One of the most often recommended drug groups for hypertension (high blood pressure) and a basic treatment for heart failure are beta-blockers. Beta-Blocker reduce the heart’s need for oxygen by reducing the heart rate and suppressing the effects of epinephrine.
*High blood pressure
*Abnormal heart rhythms
Your doctor might not recommend a beta-blocker if you have asthma or COPD because it could exacerbate your breathing issues. Your doctor won’t recommend a beta-blocker if you have severe lung congestion in addition to heart failure.
They can be consumed in the morning, during meals, and before night. Due to your body absorbing the medication more slowly when you take it with meals, you may experience less side effects.
To find out how frequently to take it, refer to the label. Your condition will determine how often you need to take the drug, how long you may wait between doses, and how long you need to take it for. Usually, older individuals take smaller amounts. What should you do if you miss a dose? Ask your doctor.
There’s a chance you’ll need to monitor your pulse daily when using a beta-blocker. Contact your doctor about taking your beta-blocker that day if it’s slower than it should be.
Even if you believe a beta-blocker is not working, never stop taking it without first consulting your doctor. Heart attacks and angina can both be aggravated by abrupt cessation.
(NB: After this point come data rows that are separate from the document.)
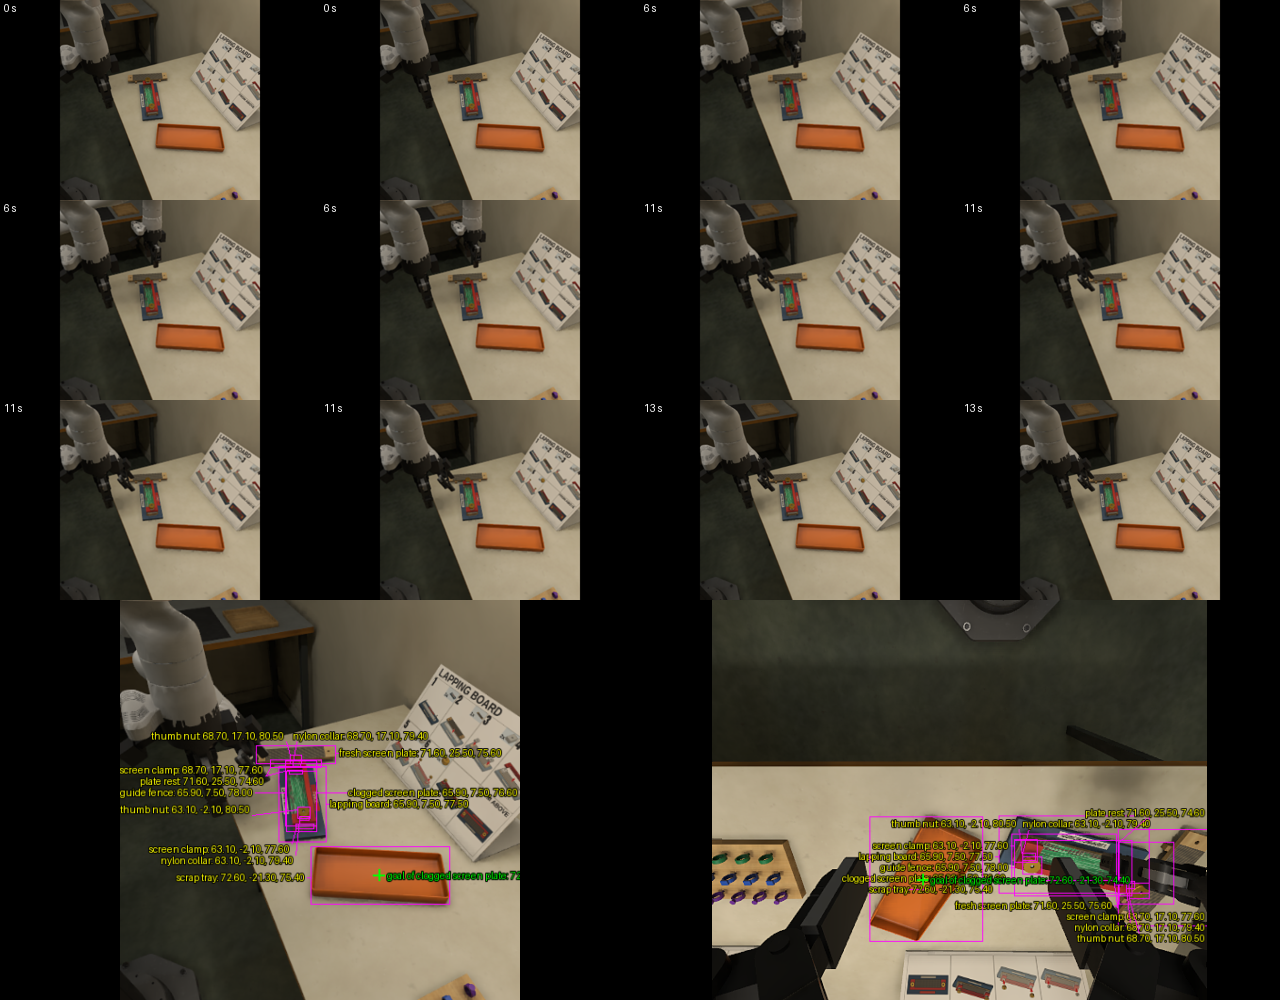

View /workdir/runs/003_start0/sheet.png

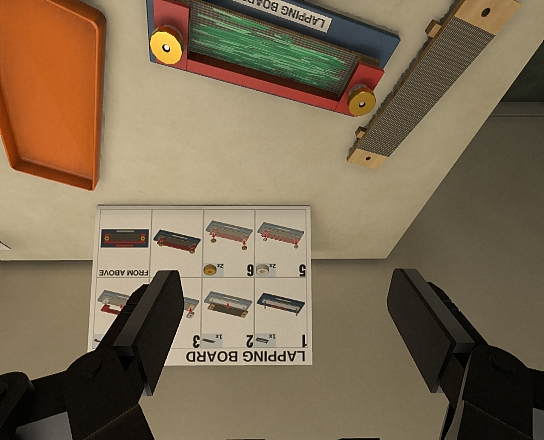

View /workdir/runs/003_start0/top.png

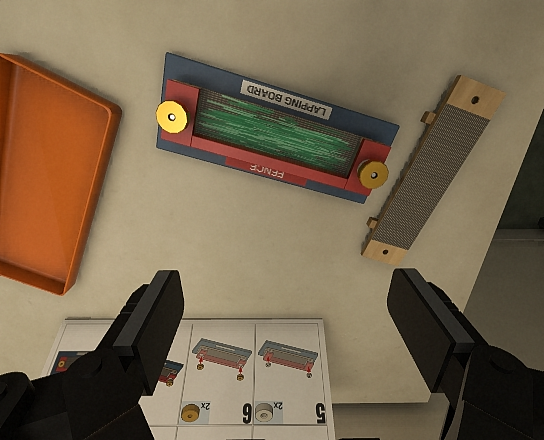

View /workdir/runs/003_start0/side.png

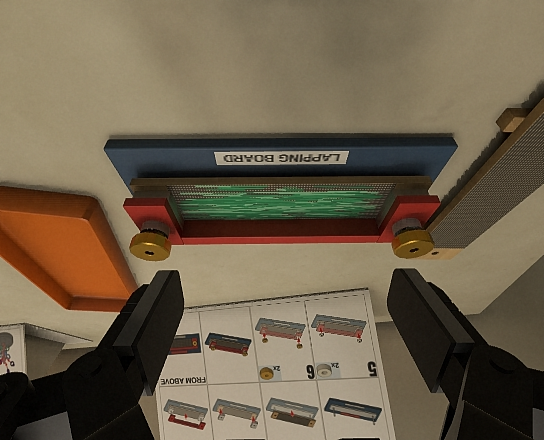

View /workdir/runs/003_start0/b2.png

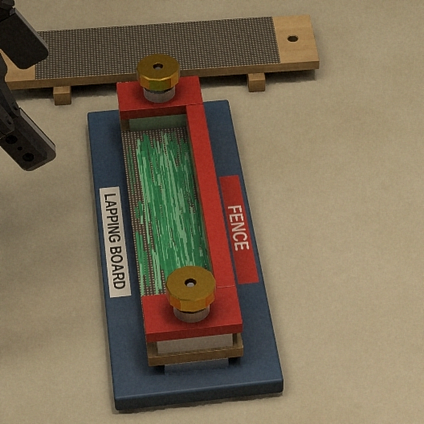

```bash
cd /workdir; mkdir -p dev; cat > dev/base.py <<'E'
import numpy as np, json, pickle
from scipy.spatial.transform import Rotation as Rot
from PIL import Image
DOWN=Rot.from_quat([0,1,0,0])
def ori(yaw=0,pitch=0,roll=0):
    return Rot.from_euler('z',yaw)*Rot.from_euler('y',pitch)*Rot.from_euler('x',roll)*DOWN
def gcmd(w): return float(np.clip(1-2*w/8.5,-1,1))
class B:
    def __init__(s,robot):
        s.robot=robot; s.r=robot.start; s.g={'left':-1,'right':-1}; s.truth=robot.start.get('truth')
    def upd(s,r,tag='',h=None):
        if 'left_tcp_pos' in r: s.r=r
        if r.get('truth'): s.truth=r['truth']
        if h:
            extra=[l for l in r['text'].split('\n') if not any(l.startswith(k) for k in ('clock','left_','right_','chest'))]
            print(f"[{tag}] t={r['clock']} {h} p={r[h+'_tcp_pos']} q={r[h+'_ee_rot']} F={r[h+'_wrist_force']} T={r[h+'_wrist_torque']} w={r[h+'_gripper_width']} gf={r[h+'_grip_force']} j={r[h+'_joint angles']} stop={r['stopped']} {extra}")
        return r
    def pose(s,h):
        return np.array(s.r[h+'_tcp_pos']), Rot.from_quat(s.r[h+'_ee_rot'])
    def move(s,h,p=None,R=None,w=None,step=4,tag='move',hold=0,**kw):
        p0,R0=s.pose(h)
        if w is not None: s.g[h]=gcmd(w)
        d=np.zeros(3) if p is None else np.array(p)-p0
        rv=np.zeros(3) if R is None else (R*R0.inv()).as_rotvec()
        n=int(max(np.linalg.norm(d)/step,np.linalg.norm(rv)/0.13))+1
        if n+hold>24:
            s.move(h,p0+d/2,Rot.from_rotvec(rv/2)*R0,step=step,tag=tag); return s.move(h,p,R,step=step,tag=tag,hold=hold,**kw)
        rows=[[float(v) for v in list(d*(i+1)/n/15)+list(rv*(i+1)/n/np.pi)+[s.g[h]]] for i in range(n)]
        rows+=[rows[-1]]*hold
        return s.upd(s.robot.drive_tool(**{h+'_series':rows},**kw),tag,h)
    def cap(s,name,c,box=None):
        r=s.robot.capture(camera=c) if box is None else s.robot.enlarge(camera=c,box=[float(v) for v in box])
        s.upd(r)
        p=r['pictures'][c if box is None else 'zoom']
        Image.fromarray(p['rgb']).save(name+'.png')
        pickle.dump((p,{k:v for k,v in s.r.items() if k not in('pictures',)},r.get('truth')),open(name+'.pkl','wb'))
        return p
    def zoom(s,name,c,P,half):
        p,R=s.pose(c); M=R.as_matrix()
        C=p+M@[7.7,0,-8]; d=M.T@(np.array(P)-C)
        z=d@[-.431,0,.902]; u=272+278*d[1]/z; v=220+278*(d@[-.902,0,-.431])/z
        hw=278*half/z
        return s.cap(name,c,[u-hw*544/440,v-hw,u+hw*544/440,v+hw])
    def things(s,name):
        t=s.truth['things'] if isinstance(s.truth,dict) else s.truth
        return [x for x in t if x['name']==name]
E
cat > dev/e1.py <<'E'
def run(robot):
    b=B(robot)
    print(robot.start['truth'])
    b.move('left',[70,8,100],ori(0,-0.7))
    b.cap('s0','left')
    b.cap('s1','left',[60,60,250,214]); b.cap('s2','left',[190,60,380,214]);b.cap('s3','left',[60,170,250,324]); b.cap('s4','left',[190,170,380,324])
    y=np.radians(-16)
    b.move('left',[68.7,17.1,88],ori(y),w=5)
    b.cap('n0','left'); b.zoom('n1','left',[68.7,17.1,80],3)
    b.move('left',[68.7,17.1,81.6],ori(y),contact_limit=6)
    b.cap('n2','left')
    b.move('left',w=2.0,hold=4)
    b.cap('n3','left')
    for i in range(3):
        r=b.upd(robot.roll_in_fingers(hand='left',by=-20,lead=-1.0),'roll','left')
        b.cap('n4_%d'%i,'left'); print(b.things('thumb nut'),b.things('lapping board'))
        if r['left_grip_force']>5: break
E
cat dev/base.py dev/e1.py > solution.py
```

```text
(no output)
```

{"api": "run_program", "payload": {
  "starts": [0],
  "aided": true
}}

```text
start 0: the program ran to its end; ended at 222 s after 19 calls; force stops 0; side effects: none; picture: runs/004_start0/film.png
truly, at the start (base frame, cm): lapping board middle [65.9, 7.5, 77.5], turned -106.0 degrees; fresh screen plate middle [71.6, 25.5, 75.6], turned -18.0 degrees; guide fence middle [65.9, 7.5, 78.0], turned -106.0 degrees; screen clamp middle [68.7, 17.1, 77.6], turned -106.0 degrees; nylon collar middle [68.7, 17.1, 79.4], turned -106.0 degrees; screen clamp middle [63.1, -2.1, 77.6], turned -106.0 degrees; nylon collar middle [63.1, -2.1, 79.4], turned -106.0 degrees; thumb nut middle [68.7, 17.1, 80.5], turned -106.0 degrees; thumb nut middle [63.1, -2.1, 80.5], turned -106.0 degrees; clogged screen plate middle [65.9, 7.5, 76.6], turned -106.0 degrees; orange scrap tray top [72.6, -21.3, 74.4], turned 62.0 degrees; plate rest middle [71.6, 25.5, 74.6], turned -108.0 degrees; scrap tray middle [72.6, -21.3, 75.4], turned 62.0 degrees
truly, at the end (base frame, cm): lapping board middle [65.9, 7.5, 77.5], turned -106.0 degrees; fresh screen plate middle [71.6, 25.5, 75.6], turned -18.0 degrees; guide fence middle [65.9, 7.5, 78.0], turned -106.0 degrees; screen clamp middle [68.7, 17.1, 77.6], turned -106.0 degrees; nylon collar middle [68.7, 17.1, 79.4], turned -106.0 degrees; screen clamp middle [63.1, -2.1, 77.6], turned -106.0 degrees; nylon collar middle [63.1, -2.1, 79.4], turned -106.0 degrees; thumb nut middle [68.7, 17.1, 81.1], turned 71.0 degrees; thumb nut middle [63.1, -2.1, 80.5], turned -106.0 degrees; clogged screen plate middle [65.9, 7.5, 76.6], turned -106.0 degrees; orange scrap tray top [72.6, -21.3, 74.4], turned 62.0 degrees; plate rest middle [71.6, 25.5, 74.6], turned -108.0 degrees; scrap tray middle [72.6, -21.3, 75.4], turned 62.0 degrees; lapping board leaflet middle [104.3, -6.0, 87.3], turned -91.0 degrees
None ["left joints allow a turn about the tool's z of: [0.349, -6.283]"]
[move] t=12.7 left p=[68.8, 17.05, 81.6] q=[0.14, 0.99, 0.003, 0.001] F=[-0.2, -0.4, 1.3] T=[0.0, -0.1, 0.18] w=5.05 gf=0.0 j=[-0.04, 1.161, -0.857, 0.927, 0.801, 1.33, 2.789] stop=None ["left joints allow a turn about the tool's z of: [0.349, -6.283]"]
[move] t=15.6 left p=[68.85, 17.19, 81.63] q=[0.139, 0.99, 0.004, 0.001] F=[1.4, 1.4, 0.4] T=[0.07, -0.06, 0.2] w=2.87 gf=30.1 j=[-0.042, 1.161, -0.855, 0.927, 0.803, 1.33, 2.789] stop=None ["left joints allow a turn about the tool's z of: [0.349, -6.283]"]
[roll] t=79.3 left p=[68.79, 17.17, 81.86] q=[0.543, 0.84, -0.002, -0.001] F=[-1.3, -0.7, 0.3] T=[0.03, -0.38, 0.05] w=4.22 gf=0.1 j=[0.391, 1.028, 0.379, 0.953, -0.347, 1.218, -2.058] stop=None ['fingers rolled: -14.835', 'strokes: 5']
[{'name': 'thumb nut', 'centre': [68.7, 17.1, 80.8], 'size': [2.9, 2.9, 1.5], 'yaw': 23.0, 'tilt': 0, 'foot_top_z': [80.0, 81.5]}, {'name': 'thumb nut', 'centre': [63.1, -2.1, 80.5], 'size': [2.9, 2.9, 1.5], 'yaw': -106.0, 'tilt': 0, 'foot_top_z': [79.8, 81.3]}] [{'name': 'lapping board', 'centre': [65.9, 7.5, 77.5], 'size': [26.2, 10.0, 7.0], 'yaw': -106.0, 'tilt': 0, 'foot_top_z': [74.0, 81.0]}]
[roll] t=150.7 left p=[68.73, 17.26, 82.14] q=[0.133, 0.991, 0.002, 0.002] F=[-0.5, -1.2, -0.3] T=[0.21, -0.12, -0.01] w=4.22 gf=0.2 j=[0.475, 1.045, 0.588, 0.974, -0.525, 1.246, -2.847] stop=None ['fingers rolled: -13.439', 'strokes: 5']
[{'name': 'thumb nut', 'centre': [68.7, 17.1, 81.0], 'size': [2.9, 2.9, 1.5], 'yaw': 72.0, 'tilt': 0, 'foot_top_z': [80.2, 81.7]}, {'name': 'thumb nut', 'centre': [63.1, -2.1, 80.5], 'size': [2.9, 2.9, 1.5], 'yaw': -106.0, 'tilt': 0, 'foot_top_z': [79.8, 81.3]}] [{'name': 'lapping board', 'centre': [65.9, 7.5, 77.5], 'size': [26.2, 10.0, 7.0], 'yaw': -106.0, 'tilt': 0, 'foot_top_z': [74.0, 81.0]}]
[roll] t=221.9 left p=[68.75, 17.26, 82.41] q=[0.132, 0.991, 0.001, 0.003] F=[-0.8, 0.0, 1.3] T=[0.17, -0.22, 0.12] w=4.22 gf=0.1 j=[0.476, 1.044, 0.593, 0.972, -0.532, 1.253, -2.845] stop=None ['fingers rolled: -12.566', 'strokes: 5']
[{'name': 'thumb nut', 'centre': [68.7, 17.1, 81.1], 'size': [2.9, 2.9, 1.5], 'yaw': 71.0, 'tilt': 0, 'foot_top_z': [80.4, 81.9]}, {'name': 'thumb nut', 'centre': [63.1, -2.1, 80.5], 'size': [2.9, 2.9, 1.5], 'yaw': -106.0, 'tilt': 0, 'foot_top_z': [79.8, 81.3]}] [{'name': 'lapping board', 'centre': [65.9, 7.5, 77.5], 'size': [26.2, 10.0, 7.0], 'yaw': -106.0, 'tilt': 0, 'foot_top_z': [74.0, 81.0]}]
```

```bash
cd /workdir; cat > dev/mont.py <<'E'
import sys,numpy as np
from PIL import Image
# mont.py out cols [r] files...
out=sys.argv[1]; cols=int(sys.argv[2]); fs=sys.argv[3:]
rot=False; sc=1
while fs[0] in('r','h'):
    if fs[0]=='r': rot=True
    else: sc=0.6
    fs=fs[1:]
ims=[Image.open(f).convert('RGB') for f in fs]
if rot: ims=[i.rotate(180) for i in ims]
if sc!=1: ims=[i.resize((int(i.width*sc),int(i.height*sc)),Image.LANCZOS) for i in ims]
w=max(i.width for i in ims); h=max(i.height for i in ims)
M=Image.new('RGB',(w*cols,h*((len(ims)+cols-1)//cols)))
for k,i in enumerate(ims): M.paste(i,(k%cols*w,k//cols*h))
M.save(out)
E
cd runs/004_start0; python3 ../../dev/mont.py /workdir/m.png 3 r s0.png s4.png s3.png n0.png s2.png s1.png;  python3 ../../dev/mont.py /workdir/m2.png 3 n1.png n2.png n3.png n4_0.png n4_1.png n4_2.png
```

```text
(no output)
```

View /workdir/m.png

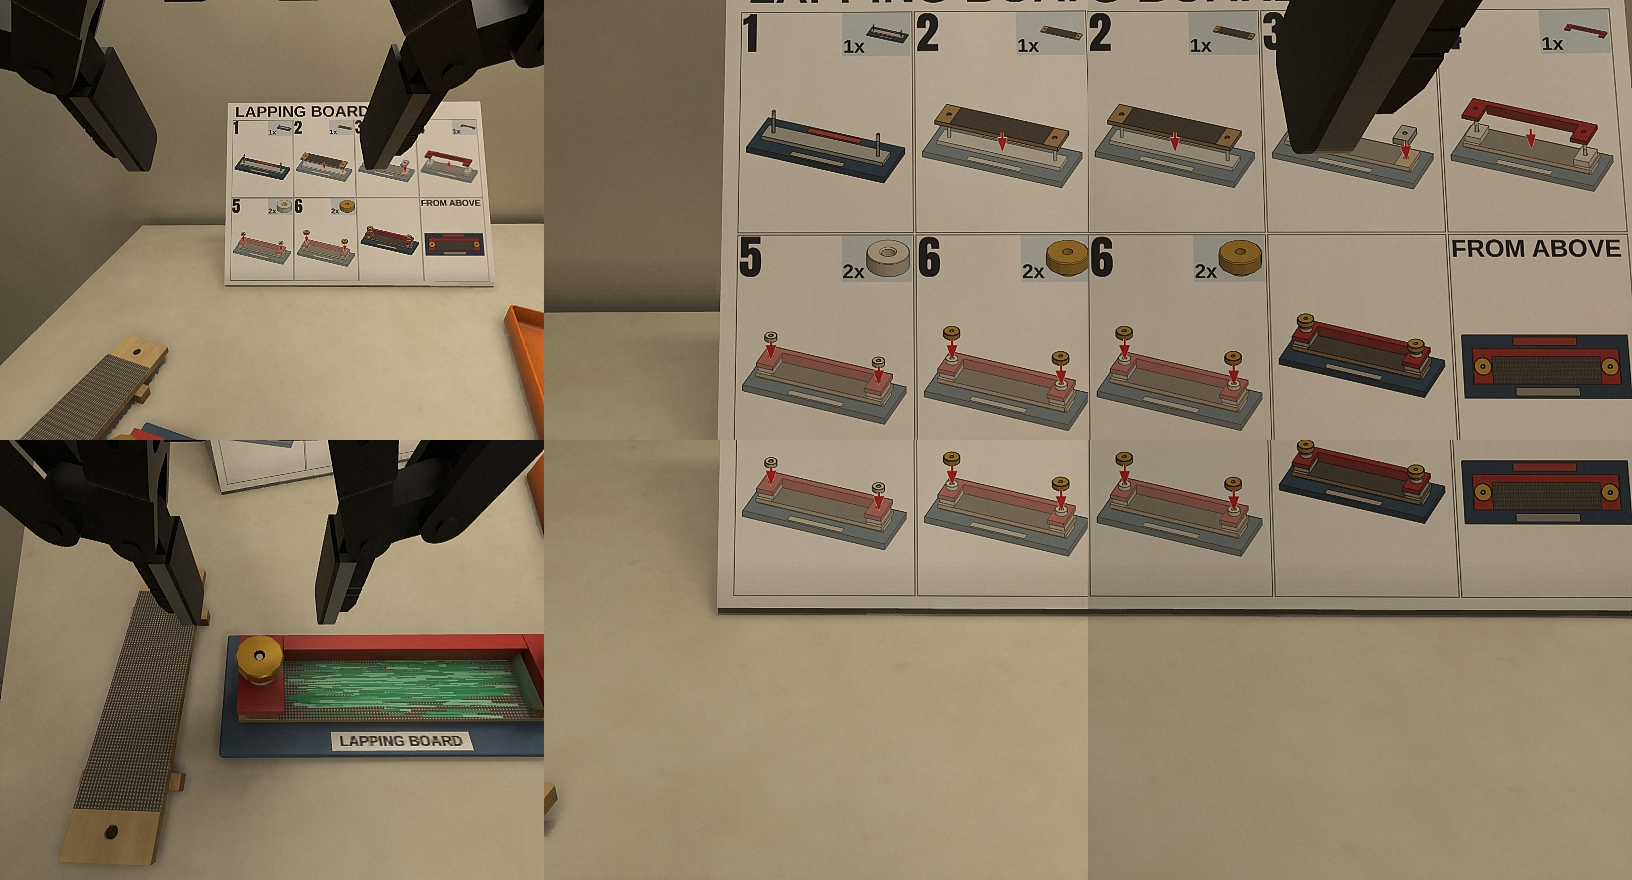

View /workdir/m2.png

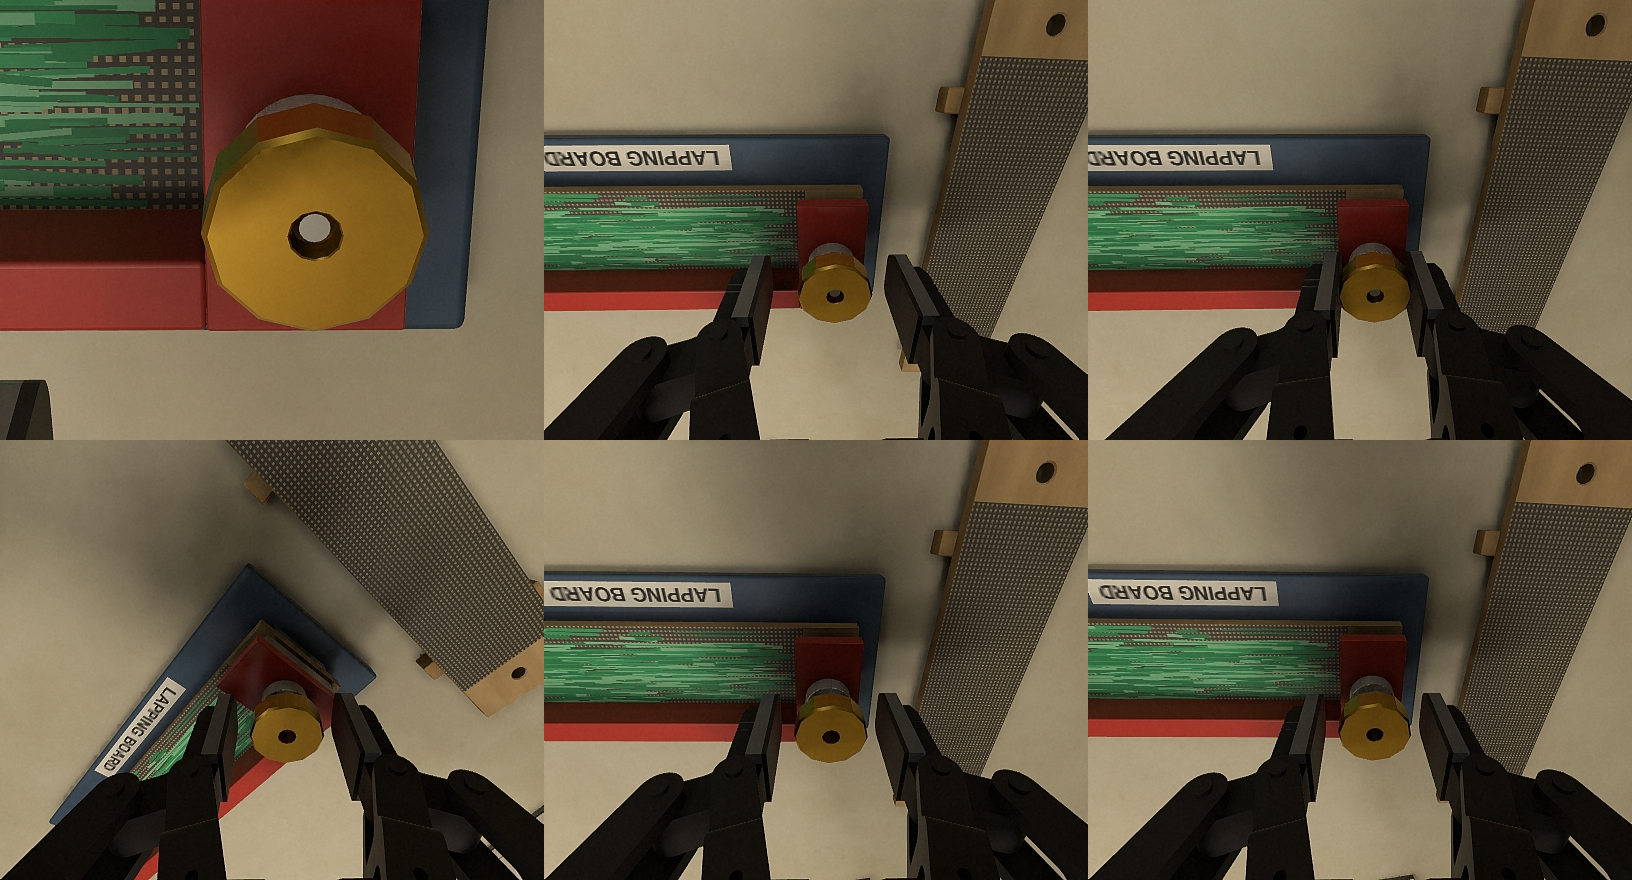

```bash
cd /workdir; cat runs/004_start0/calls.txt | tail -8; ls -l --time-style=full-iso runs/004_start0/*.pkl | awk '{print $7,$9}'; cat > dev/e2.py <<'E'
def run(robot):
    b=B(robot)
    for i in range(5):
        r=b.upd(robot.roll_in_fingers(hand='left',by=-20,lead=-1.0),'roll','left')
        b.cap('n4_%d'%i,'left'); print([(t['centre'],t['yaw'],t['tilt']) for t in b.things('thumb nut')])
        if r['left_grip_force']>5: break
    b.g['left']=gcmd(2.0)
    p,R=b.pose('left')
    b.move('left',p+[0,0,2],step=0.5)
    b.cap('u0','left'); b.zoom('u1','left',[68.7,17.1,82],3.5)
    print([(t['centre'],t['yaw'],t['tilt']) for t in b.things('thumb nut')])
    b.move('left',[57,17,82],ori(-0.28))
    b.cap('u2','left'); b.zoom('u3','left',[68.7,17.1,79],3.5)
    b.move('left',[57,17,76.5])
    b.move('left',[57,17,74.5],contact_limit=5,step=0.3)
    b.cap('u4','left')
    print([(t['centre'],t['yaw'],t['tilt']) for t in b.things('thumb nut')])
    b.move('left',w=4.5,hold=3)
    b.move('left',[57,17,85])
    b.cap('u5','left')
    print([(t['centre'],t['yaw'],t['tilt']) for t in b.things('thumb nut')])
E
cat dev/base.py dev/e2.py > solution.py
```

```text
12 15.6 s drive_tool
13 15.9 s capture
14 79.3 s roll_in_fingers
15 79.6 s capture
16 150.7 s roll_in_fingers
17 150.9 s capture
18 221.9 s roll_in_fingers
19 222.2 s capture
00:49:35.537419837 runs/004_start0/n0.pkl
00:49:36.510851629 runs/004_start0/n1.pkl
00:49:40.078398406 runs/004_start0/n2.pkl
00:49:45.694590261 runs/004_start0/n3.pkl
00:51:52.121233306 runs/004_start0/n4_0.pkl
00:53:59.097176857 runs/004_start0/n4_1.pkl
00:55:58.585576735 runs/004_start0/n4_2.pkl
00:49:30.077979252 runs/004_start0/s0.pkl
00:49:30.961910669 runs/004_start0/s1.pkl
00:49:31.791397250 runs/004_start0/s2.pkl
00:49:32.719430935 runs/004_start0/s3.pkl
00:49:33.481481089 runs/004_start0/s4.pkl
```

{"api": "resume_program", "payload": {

*Upset stomach, diarrhea, or constipation
*Shortness of breath
*Loss of sex drive or erectile dysfunction
If you have low blood pressure or a sluggish heartbeat, you shouldn’t take beta-blockers because doing so can make you feel faint and woozy by slowing your heart rate more.
Beta-blockers may have an adverse effect on a developing foetus by reducing blood pressure, blood sugar, and heart rate. These medications can also enter a baby through breast milk and result in low blood pressure, difficulty breathing, and a sluggish heartbeat.
If you are breastfeeding, attempting to get pregnant, or become pregnant while taking beta-blockers, you should let your doctor know.
Patients have a higher chance of developing heart failure after myocardial infarction (MI). Left ventricular systolic dysfunction in post-MI patients increases the risk of mortality or morbidity. Neuro-hormonal inhibitor pharmacological treatments for avoiding post-MI remodelling have been shown to significantly improve short- and long-term outcomes, including death, reinfarction, and worsening heart failure, according to strong and convincing findings from randomised studies. In treating post-MI patients with or without left ventricular systolic dysfunction (LVSD) and with or without heart failure symptoms and signs, proven pharmacological approaches are summarised in this article.
Studies have found that between 14 to 36% of individuals hospitalised for an acute MI also had HF. In the Global Registry of Acute Coronary Events (GRACE) study of 13,707 patients from 1999 to 2001, HF at admission increased the risk of in-hospital death by 2.2 times . 1,024 (13% of the total) deaths and 2,831 (37%) new HF diagnoses in MI patients occurred during the index MI hospitalisation. Hospital survivors (n = 4,291) who did not experience HF during their index hospitalisation had an additional 3,040 patients (71%) acquire HF by five years, with 64% of these cases occurring in the first year.
After a MI, there is a loss of cardiac muscle, which alters the impact zone and is ideally related to that. When the cardiac muscle is in its second stage, several molecular and metabolic processes are triggered, which result in ventricular dilatation hypertrophy and the development of scars. Over time, as this process continues, the preload and afterload rise, leading to ventricular remodelling. Best Cardiac Surgeon.